A lifelong gamer, she said she gave up playing video games as the games got increasingly complex and difficult to engage in.
“It became too much of a time commitment,” she said, pointing to the Wii and adding, “I like this type of gaming where you can just hop on and go.”
The Wii’s innovative new controls — the Wii Remote and attachable Nunchuk — were a large part of what seemed to put the fun factor into the gaming experience for our guest players.
The Wii Remote looks and feels like a small TV remote. The attachable Nunchuk is shaped like small hand grip. Both have three-axis motion sensitivity which means that when you play a game like “Excite Truck,” you hold the controller like a steering wheel and turn it as if you were actually driving the truck on screen.

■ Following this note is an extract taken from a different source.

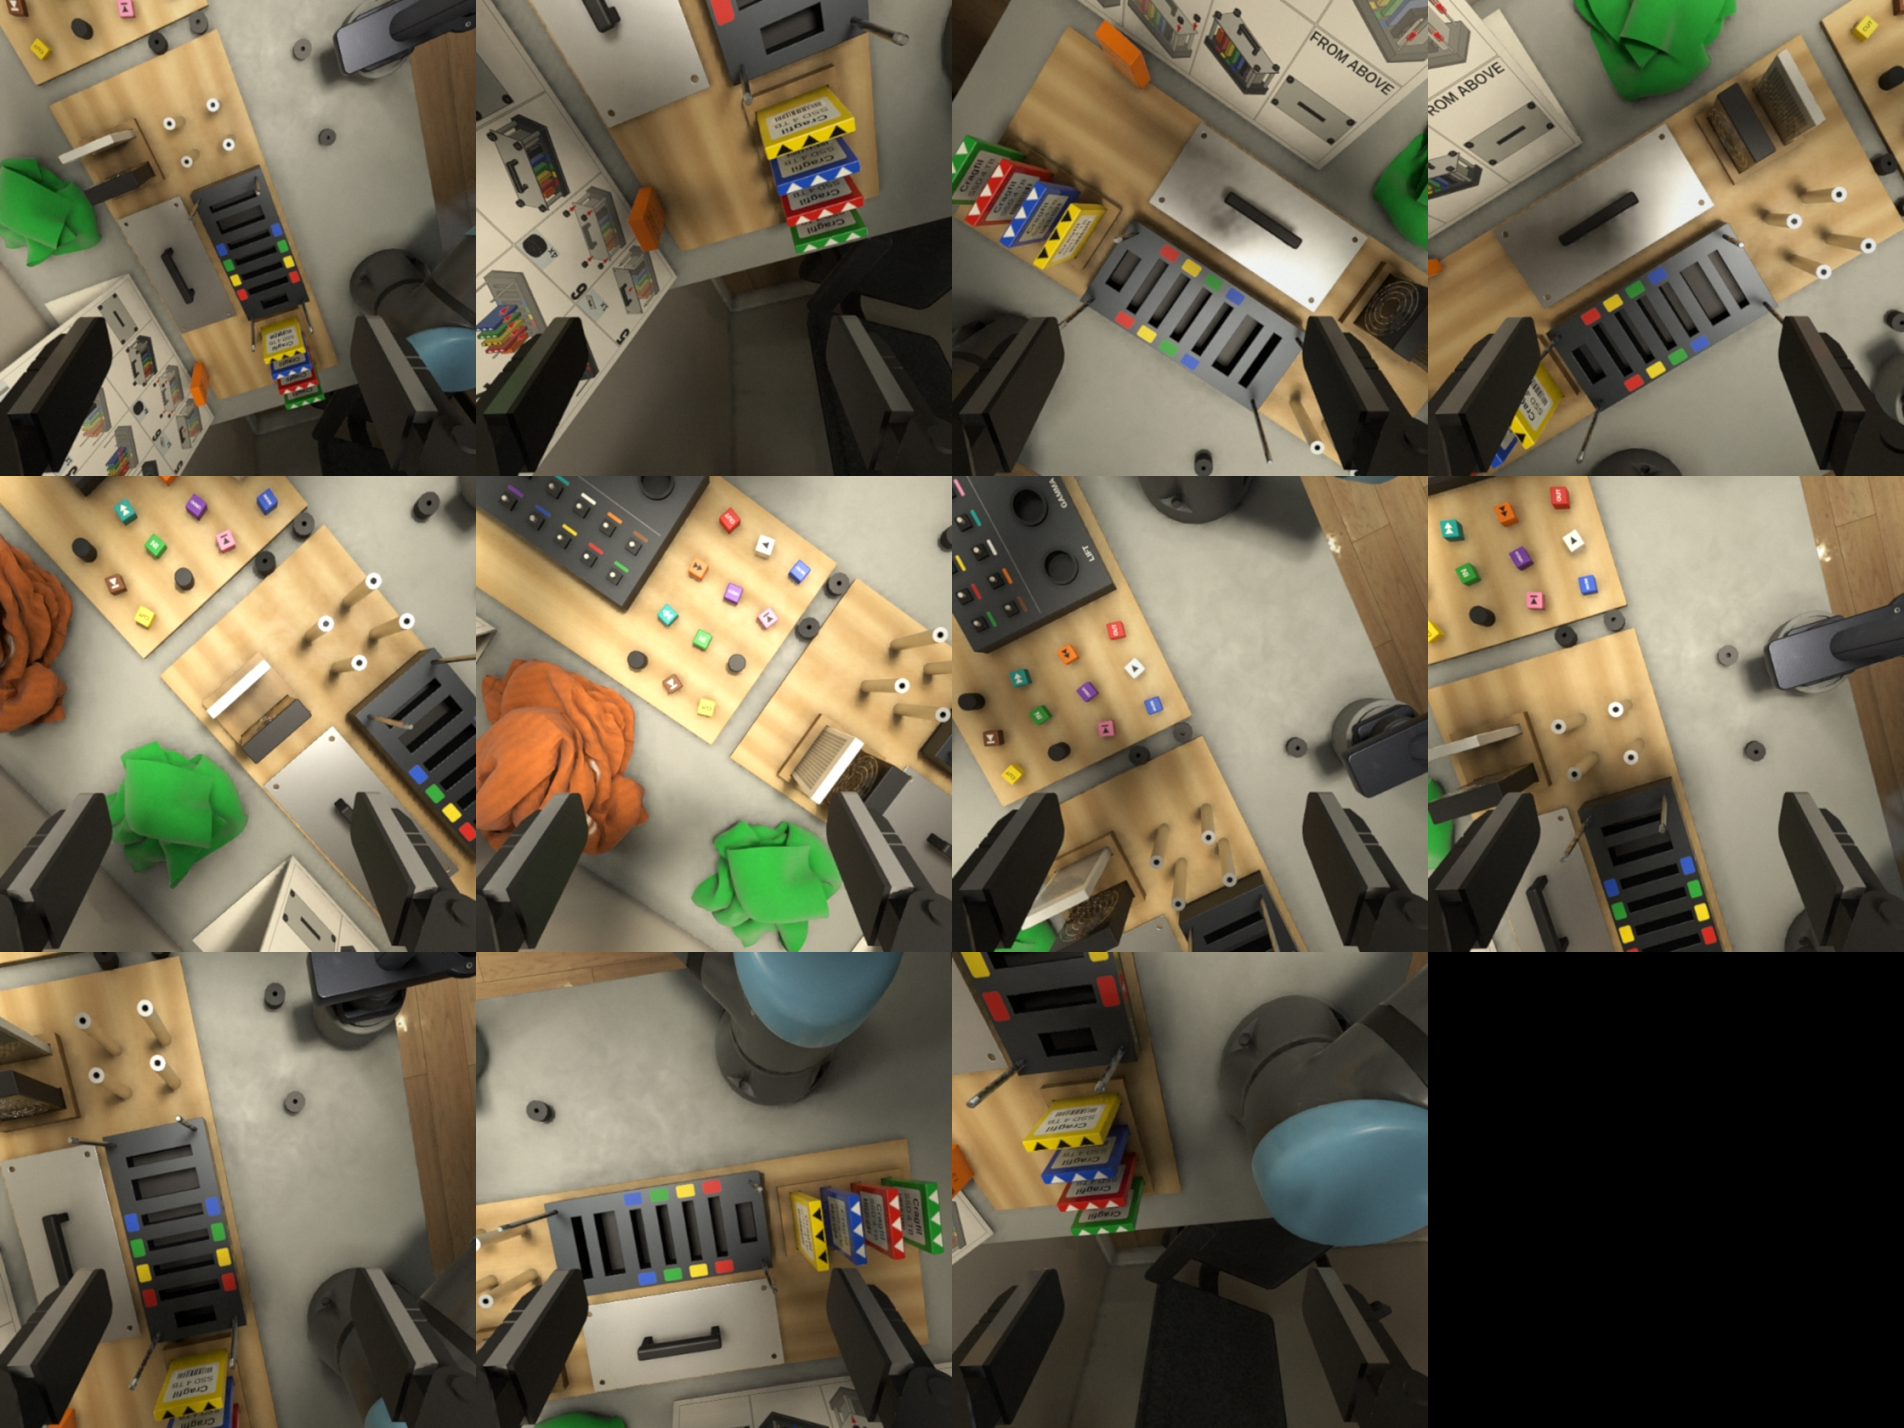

“I like that it hums in your hand,” said Steve Eisner, 35, of the Wii Remote, which offers a rumble feature and a speaker for sound feedback.
'It's kind of like a magic wand'
His daughter, Sophia Waters, 7, seemed to find the controller intuitive for even her small hands to use. She jumped right into the “Wii Sports” bowling game, swinging the controller like she would swing her arm if she had a real bowling ball in her hand.
“It’s kind of like a magic wand,” she said.
But it isn’t just kids and casual gamers who were impressed.
With the PS3 and the Wii each hooked up in neighboring rooms, we found the PS3 sitting all alone at several points during the evening (hooked up to a giant high definition TV no less) while all the gamers gathered around the Wii and played together.
Schachtell, a longtime hardcore gamer, envisioned having people over to his house for a party and watching them jump onto the Wii as part of the social experience.
“It looks so different, right off the bat people are going to want to play it,” he said after running through several rounds of “Wii Sports” tennis with three of his fellow guest gamers. “This is active. And there’s more of a conversation around these games.”
Indeed, as the four players lobbed the ball back and forth to each other – Wii controllers swinging every direction – the room turned into a rollicking, smack-talking playground.